Ukrainian Deputy Minister of Defense Hanna Maliar said the war is still in its “hot phase” and “capturing Kyiv is still Russia’s main goal.”
An ABC News crew visited Kyiv’s Darnytskyy district, where several Russian cruise missiles slammed into a railway repair plant. One building was still on fire when the ABC News crew arrived. Nearby, another missile strike left a creater on a cement path.
It took hours before Ukrainian authorities permitted media access to the site, saying the area needed to be cleared for safety first.
The Russians claimed the attack in Darnystskyy destroyed military vehicles and armaments. Ukrainian officials said the missiles hit a railway repair plant where no tanks were stored.

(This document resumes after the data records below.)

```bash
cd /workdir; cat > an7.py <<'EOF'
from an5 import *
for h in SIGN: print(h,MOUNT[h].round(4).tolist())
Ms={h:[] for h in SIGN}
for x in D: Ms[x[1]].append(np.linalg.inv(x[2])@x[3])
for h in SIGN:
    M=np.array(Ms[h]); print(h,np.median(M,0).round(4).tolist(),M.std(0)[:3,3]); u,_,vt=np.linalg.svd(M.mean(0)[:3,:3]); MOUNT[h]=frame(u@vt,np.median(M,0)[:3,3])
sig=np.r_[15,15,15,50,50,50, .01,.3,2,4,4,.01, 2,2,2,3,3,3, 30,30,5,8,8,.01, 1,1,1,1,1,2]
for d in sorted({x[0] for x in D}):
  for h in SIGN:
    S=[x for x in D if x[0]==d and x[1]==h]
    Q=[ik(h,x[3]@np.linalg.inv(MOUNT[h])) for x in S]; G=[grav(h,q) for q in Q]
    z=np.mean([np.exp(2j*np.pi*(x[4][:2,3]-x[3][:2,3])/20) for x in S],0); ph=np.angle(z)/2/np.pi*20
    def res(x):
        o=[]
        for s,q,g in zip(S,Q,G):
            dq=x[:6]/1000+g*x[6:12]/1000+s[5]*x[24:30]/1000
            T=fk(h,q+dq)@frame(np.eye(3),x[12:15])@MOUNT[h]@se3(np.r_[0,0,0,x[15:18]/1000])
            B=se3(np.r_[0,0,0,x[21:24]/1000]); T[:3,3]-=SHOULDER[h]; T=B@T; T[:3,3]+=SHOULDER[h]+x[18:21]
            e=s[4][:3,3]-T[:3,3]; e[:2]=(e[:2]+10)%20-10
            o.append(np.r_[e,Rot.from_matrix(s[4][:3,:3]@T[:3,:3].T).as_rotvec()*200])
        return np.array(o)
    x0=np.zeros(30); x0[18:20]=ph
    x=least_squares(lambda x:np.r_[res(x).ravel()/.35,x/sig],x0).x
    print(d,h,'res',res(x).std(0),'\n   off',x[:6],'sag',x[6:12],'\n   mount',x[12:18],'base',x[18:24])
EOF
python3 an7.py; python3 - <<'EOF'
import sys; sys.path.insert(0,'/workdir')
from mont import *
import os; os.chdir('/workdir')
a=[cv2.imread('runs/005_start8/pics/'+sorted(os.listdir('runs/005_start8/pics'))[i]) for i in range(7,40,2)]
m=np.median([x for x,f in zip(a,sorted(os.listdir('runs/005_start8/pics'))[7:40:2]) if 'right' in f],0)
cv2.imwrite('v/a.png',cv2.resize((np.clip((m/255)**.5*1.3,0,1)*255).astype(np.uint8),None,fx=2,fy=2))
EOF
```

Speaking on Russian TV on Sunday, Putin issued a warning to the West on supplying the Ukrainians with high-powered rocket systems. He said if the West carried through with it, Russia would hit “new targets they had not attacked before.”
Jun 05, 7:05 am
Putin warns of strikes if West supplies longer-range missiles
President Vladimir Putin warned that Russian forces would strike new targets if the West began supplying Ukraine with longer-range missiles.
“But if they [missiles] are actually delivered, we will draw appropriate conclusions and apply our own weapons, which we have in sufficient quantities to carry out strikes on targets we aren’t striking yet,” Putin told Rossyia 1 TV Channel in an interview on Sunday.